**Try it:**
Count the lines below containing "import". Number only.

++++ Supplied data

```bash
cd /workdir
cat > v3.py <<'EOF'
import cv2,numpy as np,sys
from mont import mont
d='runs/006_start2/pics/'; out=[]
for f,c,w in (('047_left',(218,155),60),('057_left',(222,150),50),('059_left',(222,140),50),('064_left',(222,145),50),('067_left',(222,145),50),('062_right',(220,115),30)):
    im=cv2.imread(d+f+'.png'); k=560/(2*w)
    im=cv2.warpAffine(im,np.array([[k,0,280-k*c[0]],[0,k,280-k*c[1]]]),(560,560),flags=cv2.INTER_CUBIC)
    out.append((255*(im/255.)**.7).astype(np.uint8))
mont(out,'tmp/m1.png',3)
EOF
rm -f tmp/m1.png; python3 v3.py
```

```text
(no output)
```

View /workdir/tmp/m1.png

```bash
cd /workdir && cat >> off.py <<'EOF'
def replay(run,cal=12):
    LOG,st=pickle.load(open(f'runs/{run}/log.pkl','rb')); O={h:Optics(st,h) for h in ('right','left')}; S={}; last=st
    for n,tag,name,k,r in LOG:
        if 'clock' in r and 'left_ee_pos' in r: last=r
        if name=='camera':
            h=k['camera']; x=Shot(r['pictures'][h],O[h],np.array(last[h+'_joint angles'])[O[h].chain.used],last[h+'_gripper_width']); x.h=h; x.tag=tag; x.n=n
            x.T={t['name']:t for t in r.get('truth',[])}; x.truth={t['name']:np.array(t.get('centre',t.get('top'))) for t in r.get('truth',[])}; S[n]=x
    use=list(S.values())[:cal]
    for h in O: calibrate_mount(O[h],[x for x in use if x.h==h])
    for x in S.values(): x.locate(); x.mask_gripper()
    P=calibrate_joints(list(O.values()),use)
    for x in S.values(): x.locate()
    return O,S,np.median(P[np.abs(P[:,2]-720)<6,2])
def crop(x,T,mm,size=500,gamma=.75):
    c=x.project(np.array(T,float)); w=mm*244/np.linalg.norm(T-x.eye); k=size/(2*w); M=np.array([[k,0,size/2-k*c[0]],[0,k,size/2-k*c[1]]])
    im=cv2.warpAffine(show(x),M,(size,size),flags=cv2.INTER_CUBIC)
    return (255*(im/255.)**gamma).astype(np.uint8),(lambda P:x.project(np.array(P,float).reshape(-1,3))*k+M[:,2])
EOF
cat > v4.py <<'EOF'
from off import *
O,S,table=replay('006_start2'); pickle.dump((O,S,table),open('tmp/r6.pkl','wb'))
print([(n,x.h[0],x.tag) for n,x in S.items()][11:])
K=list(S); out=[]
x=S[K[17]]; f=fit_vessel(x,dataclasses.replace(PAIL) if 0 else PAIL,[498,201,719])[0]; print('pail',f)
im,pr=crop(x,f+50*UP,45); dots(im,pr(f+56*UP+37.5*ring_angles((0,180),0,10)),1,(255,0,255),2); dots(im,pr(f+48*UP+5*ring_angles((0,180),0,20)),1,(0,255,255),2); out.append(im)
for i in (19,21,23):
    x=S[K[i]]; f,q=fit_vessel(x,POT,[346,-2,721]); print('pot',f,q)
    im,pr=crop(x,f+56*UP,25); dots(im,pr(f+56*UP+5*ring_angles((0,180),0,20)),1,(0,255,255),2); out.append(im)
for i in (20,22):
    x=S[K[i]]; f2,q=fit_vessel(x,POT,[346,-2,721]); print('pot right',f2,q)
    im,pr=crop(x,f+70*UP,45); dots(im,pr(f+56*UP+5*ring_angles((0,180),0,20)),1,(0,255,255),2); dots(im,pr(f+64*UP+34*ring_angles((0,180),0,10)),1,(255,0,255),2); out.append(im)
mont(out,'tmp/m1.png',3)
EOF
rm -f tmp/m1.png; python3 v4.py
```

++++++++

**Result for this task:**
3